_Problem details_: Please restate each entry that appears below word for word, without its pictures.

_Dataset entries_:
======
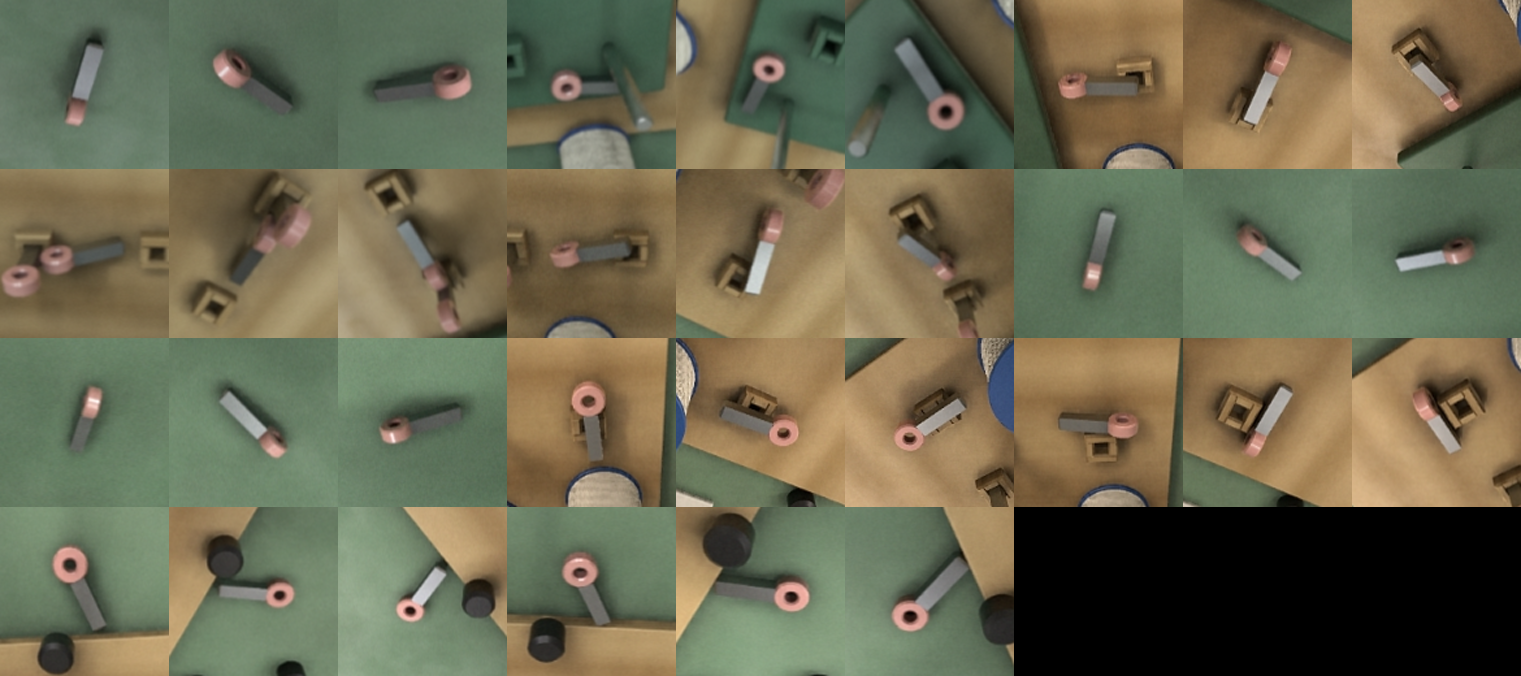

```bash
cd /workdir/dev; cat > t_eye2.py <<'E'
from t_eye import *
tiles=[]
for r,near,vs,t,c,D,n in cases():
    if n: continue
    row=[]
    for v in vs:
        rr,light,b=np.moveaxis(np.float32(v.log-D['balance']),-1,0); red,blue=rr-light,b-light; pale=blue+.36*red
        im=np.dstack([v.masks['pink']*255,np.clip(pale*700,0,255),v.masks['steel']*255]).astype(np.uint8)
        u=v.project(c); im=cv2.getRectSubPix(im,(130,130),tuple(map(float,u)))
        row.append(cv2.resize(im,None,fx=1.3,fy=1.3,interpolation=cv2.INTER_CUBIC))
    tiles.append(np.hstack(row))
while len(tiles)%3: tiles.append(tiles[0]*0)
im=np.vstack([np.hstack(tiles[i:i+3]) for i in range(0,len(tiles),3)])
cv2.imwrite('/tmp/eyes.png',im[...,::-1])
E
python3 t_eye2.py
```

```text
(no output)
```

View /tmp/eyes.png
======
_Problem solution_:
```bash
cd /workdir/dev; cat > t_eye2.py <<'E'
from t_eye import *
tiles=[]
for r,near,vs,t,c,D,n in cases():
    if n: continue
    row=[]
    for v in vs:
        rr,light,b=np.moveaxis(np.float32(v.log-D['balance']),-1,0); red,blue=rr-light,b-light; pale=blue+.36*red
        im=np.dstack([v.masks['pink']*255,np.clip(pale*700,0,255),v.masks['steel']*255]).astype(np.uint8)
        u=v.project(c); im=cv2.getRectSubPix(im,(130,130),tuple(map(float,u)))
        row.append(cv2.resize(im,None,fx=1.3,fy=1.3,interpolation=cv2.INTER_CUBIC))
    tiles.append(np.hstack(row))
while len(tiles)%3: tiles.append(tiles[0]*0)
im=np.vstack([np.hstack(tiles[i:i+3]) for i in range(0,len(tiles),3)])
cv2.imwrite('/tmp/eyes.png',im[...,::-1])
E
python3 t_eye2.py
```

```text
(no output)
```

View /tmp/eyes.png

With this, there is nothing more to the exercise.